Most orthodontic treatments do not require surgery. Surgery is a necessary treatment for patients who have NOT had the advantage of earlier treatment to improve their rest oral posture and have lived a life with their teeth not together, their tongues not to the palate, and their lips not together at rest. George Catlin wrote a book about this in the mid 1800’s and described how faces fell back from their ideal forward position when people hung their mouths open. Patients whose faces have fallen back due to a lifetime of poor rest oral posture may have no other option than surgery to move both jaws forward. I treated hundreds of such patients in my career.
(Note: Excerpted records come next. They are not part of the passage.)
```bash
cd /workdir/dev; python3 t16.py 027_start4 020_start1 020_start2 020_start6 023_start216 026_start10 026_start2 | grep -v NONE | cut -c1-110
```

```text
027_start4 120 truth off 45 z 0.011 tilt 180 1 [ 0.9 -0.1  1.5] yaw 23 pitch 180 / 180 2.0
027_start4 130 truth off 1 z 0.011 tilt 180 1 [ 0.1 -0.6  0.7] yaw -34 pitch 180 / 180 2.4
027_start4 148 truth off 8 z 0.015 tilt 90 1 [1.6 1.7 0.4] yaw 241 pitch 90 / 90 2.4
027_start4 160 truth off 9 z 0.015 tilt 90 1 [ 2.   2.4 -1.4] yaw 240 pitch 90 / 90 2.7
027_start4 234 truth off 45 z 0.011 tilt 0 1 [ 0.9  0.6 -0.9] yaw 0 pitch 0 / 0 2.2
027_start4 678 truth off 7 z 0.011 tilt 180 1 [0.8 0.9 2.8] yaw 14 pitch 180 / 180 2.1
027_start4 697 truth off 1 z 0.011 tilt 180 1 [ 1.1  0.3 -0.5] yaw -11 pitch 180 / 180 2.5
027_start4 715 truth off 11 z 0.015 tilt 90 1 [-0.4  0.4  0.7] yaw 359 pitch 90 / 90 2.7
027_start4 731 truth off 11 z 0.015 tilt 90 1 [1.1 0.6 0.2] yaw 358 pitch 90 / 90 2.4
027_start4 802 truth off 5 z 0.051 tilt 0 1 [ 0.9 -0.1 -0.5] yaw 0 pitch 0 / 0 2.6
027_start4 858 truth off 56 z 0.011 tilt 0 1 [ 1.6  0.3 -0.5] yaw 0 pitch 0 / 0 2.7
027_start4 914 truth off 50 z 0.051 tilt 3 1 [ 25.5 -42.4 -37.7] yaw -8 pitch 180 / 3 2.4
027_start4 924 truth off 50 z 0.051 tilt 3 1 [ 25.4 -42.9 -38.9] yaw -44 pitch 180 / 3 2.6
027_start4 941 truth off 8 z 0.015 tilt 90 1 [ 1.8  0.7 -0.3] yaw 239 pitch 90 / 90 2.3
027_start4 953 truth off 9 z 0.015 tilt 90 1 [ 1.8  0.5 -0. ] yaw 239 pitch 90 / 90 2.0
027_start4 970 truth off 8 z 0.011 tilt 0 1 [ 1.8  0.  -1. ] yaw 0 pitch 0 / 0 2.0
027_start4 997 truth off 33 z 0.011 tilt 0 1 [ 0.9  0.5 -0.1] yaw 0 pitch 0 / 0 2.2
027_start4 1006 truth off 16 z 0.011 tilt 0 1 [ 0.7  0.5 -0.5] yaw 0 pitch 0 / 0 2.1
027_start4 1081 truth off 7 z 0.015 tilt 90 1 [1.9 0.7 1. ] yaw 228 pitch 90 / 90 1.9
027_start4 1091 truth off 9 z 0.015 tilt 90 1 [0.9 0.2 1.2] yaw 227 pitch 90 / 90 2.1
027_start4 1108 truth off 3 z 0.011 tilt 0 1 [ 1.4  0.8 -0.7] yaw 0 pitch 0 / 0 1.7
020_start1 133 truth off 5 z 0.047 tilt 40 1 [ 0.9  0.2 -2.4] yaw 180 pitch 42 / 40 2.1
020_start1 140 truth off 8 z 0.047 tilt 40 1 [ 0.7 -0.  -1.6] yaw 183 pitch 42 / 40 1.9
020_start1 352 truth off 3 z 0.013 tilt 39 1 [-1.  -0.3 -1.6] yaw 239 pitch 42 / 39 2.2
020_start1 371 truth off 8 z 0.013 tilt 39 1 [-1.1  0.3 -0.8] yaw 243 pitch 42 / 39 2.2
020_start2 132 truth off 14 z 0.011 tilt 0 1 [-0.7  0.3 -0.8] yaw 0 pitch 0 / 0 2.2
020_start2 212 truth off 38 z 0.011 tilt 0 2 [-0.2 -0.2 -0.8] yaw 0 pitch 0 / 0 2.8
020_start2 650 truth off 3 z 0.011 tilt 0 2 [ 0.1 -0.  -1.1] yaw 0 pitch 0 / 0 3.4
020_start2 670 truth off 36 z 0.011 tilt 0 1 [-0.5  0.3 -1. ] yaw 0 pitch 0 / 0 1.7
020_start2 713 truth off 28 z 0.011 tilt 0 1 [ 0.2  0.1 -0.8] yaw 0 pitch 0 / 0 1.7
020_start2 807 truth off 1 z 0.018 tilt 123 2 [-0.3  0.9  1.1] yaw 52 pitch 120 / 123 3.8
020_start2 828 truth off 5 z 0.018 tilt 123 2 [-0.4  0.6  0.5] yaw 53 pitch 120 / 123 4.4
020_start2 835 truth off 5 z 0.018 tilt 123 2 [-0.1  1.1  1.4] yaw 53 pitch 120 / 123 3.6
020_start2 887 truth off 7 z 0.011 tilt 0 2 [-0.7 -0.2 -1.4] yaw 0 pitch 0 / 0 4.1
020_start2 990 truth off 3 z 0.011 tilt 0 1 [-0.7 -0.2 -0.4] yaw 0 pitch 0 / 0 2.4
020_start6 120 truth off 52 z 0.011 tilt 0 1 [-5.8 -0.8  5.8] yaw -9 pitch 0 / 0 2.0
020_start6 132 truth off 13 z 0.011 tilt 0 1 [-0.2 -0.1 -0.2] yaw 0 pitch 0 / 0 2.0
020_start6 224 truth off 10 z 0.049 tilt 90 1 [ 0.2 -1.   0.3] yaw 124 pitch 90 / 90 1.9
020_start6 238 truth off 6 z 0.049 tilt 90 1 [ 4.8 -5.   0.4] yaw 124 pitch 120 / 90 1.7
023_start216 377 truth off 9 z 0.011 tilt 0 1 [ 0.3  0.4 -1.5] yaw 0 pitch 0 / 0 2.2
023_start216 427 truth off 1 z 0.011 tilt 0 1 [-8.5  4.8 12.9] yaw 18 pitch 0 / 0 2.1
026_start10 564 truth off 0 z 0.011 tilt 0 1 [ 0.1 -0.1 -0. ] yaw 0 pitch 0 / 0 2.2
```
I also treated children as young as age 3 in an attempt to prevent the need for surgery. I never promised results. I believe it is possible with early orthodontic treatment to save many patients from needing surgery if the proper treatment is done to optimize their rest oral posture. Many would disagree with me. I invite skepticism and would love to see open debate on this issue.

Some airway issues actually can resolve without treatment, however, that doesn’t mean there may not be consequences. As an example, if a child has very large tonsils and/or adenoids they may shrink as the child gets older. But there are 2 problems! The first is that the child may have sleep apnea which causes irreversible brain damage. The second is that the child becomes a habitual mouth breather which changes the facial growth to down and back. This direction of growth tends to make the airway smaller which may contribute to sleep and breathing issues in the future.

To me these are 2 excellent reasons to treat airway issues as soon as they are recognized.

Orthotics are actually not for cosmetic reasons. In dentistry they are generally part of a protocol to treat TMJ/pain/dysfunction problems. I believe the consumer needs to know that there are many differing opinions on this very subject. There are strong voices in the profession who would say that an orthotic is not needed and TMJ problems are “bio-psycho-social” or terms to that effect. There are others in the profession who have decades of success in treating such patients with orthotics. I am not an expert in orthotics but have seen very successful treatments when others have used them in treatment. I believe every consumer should do their homework in finding answers that make sense for them.

Misinformation can lead someone to seek treatment that won’t resolve a given problem. Misinformation can also cause someone to NOT undergo treatment which has a good chance of helping. I’ve seen too many examples of both in my career.    

Be skeptical of everything. Educate yourself. Make your own decisions about your own health. One of my mentors, the late Avrom King, stated, “Everyone has a built-in crap detector. Trust yours when it goes off.” I’ve tried to heed this advice and advise everyone to do the same.